When Li is out exploring the city, he said he sets himself up somewhere busy. He adjusts his sign so that any passersby can easily read it, and he shakes his maracas. As he was explaining this, he asked if I wanted to see them. Upon my nod, he pulled two wooden, red maracas from his bag and lifted them to my face.
“I shake them and I sing a little bit,” he said. “Music connects people. It softens people’s hearts, softens the barrier that most people have between them and the rest of the universe.”
He says that people respond in an overwhelmingly positive way, smiling at him, hugging him and some stick around to talk.
Li seems to like that.
Bing Bing Li, standing outside Cherry Street next to his cart.
He told me a story about an enlightening moment he had a few weeks ago on the University of Washington campus. He was gazing at Mount Rainier and said it struck him that the mountain was alive. He explained how it’s composed of many organic materials and living things, and how the human body is not so different from this mountain, that there are “billions and billions of microorganisms on and in our bodies that coexist within us.”
Li then started to talk about this model on a wider scale.
“There’s a human body [composed] of the entire humanity, made out of all of these humans. [There are] just sizes at different scales of this structure of the entire universe, of which every part of it is alive,” Li said. “At every scale, it works differently, it has different features, different working mechanisms. But that’s outside superficial differences. It’s one thing that transcended everything.”
This concept is what Li calls the “essence of everything.” He said that humans have an acute sense of self that has caused us to live as if we are much more important than anything else in the universe, which is the root of the problems we face.
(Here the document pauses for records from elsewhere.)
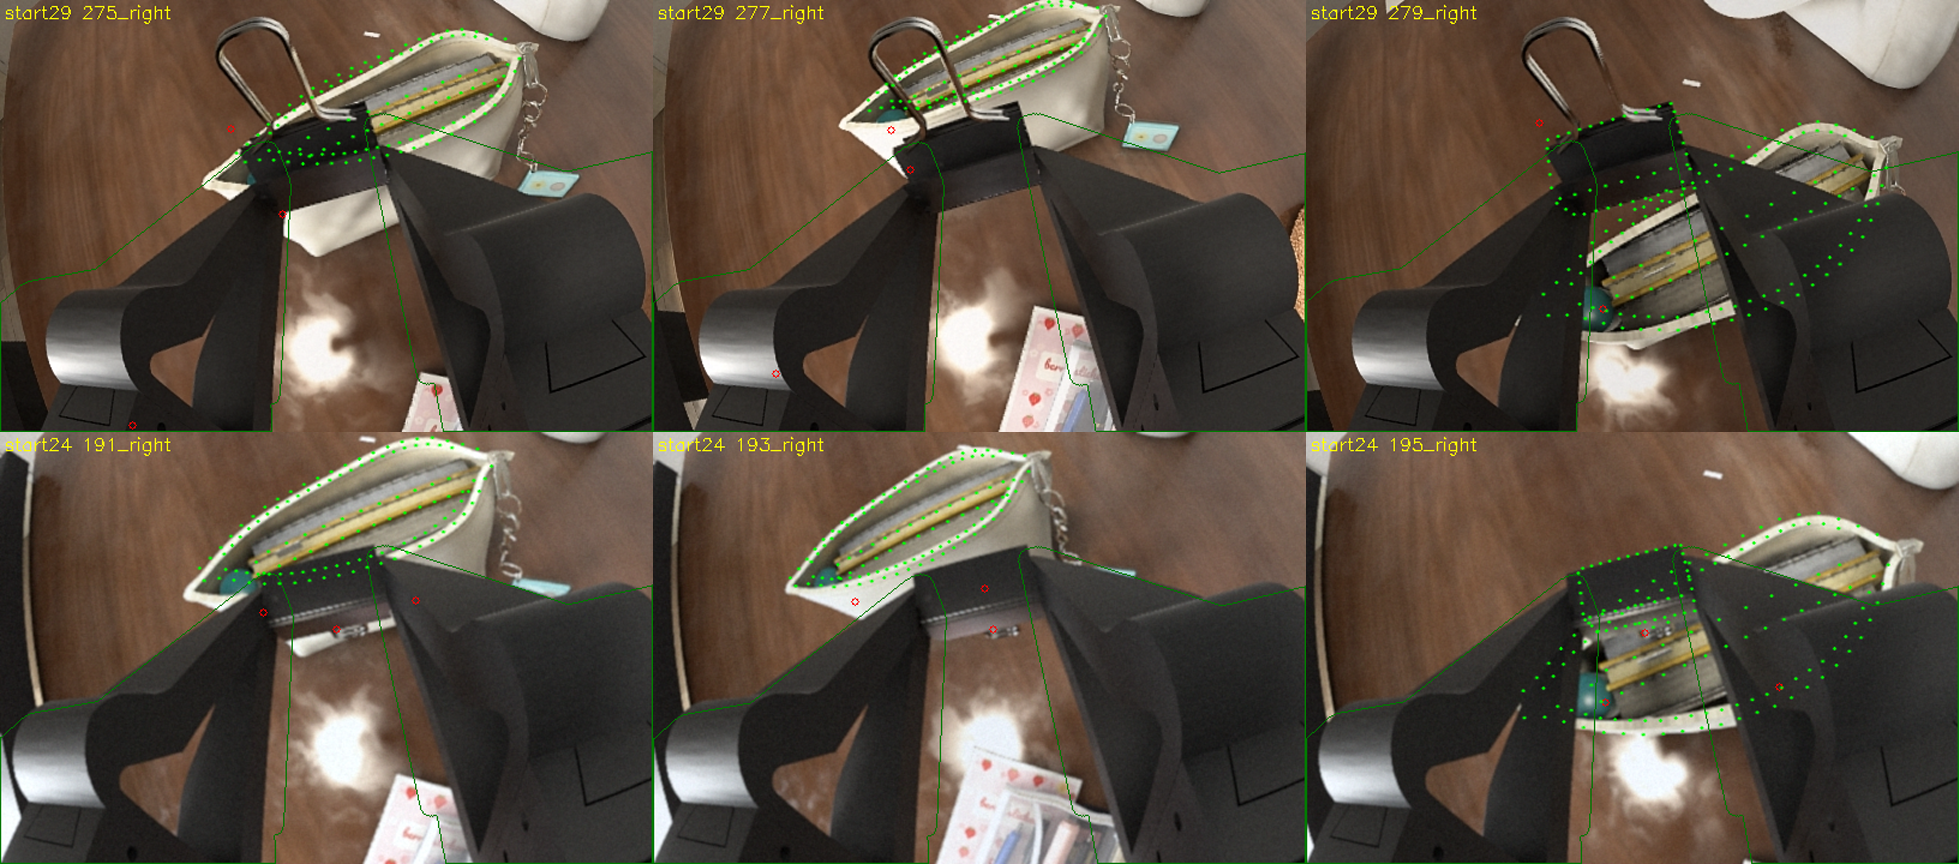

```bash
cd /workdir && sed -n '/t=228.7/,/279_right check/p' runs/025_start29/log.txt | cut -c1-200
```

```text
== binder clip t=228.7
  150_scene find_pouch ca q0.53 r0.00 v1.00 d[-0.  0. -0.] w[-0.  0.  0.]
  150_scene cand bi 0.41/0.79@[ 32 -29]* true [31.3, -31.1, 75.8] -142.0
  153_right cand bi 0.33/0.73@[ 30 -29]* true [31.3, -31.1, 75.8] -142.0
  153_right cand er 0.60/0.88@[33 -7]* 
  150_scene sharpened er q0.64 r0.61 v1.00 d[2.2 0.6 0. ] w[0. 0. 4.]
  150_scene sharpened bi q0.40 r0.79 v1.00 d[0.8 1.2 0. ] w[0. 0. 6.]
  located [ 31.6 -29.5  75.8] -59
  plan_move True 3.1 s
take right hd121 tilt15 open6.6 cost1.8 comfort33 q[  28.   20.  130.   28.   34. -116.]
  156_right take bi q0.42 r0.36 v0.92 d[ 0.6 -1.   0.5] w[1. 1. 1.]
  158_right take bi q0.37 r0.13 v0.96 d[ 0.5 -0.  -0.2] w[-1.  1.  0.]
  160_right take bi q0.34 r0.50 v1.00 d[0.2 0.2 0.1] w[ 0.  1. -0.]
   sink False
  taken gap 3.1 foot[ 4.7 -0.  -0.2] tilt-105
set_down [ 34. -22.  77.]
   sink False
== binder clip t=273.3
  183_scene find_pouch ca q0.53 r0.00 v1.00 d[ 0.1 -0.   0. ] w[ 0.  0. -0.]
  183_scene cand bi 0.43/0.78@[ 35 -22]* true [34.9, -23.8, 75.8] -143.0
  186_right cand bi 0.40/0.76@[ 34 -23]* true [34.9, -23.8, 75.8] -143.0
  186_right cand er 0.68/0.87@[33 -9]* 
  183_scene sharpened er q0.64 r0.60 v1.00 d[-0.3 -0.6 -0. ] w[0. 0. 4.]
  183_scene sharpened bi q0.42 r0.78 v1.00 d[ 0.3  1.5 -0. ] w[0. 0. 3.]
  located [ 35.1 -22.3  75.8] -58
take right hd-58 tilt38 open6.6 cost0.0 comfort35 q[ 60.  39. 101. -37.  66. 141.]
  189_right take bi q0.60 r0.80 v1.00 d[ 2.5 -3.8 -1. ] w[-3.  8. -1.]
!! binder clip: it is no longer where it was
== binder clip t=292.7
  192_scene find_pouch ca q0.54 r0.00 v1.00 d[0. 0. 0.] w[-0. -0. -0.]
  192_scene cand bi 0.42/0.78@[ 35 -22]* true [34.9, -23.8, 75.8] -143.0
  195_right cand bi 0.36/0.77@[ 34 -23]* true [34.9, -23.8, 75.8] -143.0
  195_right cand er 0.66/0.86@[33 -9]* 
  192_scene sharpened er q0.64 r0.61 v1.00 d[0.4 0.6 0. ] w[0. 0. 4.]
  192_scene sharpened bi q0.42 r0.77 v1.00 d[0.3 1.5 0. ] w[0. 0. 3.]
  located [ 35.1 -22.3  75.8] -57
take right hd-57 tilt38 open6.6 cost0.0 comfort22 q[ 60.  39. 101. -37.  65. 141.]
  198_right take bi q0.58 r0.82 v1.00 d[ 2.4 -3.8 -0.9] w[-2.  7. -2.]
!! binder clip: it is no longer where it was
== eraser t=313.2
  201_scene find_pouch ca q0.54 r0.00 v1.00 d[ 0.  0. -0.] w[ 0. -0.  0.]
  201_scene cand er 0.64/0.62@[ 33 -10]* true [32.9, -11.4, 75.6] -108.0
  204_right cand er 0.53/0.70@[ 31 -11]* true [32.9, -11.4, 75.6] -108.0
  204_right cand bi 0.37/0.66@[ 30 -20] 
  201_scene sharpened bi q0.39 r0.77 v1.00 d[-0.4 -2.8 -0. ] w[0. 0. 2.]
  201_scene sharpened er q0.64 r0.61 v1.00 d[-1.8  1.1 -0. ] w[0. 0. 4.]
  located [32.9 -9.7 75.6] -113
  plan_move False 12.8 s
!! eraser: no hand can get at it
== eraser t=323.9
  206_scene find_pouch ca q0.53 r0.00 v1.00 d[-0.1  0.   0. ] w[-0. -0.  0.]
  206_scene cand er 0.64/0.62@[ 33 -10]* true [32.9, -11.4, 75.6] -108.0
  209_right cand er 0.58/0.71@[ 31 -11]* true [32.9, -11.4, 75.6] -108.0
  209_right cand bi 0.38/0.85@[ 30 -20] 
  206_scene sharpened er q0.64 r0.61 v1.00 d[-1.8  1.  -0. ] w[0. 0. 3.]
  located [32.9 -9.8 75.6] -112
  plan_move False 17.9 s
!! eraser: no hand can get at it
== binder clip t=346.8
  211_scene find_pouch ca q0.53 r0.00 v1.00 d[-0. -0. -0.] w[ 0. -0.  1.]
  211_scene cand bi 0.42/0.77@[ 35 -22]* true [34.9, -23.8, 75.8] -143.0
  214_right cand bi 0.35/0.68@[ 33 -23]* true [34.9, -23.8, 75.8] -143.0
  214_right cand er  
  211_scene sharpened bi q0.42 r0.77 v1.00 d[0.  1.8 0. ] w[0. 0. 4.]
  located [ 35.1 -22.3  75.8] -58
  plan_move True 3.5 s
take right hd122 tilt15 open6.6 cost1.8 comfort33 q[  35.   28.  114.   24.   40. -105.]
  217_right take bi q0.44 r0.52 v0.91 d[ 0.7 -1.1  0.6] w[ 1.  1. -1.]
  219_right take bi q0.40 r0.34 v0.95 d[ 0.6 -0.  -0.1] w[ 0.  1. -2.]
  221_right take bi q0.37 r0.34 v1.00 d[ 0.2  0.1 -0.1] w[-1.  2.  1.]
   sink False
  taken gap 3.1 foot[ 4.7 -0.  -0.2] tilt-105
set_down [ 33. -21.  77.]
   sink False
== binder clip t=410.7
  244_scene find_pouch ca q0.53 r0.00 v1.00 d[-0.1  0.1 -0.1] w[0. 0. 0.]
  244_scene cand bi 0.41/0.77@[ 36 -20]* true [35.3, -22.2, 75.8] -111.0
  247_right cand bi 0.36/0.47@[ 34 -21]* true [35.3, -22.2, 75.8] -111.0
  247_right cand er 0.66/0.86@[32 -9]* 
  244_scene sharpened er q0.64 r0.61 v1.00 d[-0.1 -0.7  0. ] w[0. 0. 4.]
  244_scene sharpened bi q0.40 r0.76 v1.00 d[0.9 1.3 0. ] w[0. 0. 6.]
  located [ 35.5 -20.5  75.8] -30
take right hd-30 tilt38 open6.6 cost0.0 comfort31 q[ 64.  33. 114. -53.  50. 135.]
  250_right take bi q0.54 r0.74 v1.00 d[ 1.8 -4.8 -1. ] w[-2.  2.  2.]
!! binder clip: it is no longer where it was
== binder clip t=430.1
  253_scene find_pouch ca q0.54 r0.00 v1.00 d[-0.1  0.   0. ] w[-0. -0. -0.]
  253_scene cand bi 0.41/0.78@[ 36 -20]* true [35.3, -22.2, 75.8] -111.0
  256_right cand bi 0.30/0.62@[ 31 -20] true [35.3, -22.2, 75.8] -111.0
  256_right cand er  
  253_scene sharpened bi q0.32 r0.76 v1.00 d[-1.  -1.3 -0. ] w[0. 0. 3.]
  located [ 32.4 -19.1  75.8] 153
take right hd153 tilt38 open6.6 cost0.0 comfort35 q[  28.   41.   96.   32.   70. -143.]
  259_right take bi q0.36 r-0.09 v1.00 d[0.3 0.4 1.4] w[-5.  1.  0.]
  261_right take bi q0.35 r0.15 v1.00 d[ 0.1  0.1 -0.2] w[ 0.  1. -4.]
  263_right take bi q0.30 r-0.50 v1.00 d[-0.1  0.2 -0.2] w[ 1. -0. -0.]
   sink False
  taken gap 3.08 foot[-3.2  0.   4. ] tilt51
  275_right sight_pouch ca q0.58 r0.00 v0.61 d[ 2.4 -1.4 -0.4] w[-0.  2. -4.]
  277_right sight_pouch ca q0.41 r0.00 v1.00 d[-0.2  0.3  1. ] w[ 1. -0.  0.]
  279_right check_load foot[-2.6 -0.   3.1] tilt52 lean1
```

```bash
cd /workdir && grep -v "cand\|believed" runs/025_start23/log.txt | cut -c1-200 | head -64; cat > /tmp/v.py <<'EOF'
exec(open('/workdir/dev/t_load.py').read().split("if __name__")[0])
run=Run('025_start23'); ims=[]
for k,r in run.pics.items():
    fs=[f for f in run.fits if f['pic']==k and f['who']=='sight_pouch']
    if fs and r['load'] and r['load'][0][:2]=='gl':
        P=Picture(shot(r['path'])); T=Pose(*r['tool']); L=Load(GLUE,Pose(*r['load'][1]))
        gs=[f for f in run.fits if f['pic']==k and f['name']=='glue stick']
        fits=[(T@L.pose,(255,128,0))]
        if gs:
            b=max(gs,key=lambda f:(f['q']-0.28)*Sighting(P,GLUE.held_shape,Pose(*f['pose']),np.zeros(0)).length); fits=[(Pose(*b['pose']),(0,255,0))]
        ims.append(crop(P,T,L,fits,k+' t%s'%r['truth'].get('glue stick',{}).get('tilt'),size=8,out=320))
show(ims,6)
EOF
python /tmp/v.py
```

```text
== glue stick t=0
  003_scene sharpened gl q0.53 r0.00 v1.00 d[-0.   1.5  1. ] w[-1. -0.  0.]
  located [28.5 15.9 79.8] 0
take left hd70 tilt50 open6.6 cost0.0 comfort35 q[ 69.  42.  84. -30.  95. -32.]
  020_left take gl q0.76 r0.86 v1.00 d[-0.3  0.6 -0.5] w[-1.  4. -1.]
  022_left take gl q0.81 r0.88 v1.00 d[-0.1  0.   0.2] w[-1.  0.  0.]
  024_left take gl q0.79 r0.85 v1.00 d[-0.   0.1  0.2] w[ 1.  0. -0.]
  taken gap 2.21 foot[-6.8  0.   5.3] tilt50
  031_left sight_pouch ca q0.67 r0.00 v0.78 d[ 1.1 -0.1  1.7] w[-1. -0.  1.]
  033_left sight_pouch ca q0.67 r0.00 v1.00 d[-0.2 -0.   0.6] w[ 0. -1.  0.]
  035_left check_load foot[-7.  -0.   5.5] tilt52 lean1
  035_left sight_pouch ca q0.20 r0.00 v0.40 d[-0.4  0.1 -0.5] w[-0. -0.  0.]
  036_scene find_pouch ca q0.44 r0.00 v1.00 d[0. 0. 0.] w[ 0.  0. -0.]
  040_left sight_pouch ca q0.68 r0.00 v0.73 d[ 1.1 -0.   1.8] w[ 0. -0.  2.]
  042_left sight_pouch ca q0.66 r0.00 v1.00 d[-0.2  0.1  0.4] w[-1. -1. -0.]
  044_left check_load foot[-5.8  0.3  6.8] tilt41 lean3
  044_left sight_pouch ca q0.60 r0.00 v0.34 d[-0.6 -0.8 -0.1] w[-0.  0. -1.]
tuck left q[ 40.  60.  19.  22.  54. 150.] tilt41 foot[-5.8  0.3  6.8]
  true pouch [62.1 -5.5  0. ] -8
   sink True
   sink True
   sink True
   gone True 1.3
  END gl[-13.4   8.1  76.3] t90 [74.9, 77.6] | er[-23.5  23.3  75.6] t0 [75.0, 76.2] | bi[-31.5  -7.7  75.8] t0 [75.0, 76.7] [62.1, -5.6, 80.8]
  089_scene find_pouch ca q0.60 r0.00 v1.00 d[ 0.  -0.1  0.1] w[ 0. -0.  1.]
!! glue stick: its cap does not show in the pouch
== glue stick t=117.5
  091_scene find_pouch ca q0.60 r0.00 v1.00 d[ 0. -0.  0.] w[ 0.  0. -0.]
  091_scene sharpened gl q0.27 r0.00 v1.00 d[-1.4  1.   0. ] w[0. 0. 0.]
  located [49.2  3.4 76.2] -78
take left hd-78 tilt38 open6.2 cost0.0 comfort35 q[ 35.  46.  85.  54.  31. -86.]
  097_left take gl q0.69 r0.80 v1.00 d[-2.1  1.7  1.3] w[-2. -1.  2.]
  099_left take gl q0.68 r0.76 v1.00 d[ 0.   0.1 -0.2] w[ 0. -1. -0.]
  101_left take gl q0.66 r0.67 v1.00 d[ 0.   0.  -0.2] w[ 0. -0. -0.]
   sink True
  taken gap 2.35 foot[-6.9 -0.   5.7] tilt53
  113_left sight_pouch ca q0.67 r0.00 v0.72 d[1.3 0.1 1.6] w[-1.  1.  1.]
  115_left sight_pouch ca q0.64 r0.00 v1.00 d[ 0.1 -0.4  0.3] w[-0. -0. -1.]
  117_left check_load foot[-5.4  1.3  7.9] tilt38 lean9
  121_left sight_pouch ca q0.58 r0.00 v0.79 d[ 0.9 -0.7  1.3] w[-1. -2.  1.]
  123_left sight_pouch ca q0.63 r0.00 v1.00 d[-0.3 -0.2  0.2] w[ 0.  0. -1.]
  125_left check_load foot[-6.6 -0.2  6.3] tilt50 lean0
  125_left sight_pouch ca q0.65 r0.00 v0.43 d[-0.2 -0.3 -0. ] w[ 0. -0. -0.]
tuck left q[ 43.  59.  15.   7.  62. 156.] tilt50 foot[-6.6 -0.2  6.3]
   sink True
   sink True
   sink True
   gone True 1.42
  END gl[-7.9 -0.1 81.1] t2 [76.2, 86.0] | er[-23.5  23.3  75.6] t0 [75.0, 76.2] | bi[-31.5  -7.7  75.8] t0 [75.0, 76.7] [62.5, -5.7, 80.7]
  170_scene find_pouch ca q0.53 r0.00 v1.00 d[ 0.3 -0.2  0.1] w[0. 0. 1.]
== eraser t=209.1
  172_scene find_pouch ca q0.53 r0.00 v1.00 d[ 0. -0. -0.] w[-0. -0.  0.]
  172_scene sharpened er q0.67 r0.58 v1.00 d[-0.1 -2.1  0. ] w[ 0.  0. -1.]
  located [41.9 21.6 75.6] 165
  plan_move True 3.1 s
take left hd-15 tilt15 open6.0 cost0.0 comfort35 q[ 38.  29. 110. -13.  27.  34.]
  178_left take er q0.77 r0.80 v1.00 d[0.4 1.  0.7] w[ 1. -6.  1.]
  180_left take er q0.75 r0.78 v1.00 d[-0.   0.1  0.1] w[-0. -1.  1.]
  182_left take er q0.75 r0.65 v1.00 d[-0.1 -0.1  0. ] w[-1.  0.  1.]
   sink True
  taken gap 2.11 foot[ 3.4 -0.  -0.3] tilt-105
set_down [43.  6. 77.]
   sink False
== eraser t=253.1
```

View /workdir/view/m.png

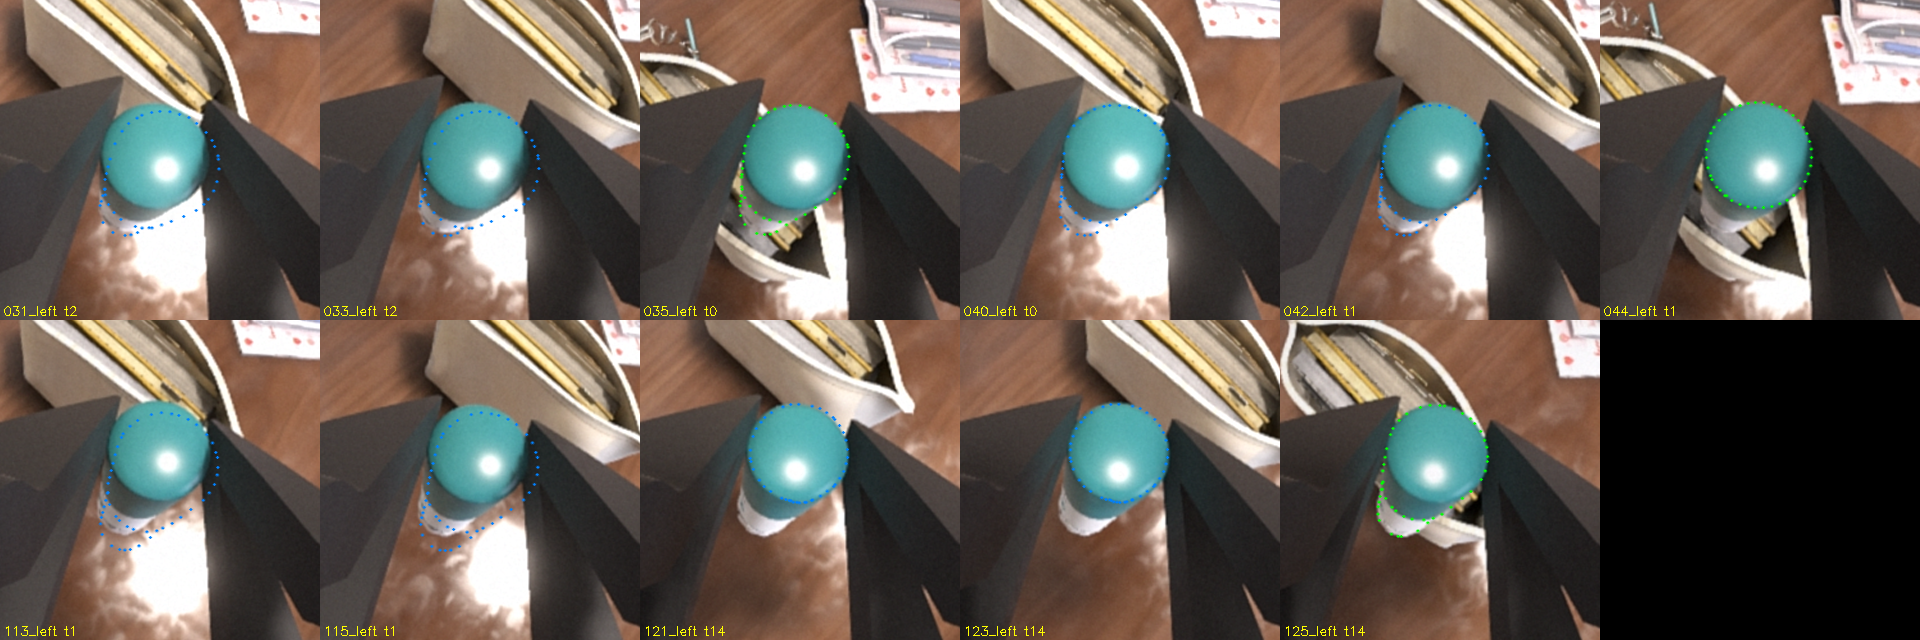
“It’s a disease that we acquired when the first human was born. We have been getting progressively more and more ill. Sicker and sicker throughout history,” he said.
While Li says his practices are based on core religious beliefs, he has rejected formal religion.
“Religions have been exploited by those people who claim to be apostles or clergy, exploited for their personal beings,” he said.
He also rejects the premise that God is human-like or human-shaped. “For me, what most people see as God, [I see as] the essence of everything that transcends all scales of the entire universe, which is one living thing. Every part of it is a living organism. We humans, at this scale, are just parts of it,” he said.
Li explained that his new journey is one he hopes to continue for the rest of his life. He is trying to “cure the sickness,” and he said he hopes his cause will become a mass-movement.
“I believe it’s probably the most important movement in the entire human history. There have been all kinds of movements–Religious, spiritual, political–but I believe never have we really addressed the root cause of all human problems and suffering,” Li said. “ It’s not just for one group of people, or for a few people’s gains, but for the entire humanity.”
Li says he is leaving Seattle in a matter of days to start down the west coast. He explained he has lingered here waiting for a foot injury to heal.
If this is truly his plan, Li will encounter many new faces during his journey cross-country, but Li’s face is one that I will always remember.
“It’s about the message,” Li said, pointing at his sign as I took a photograph.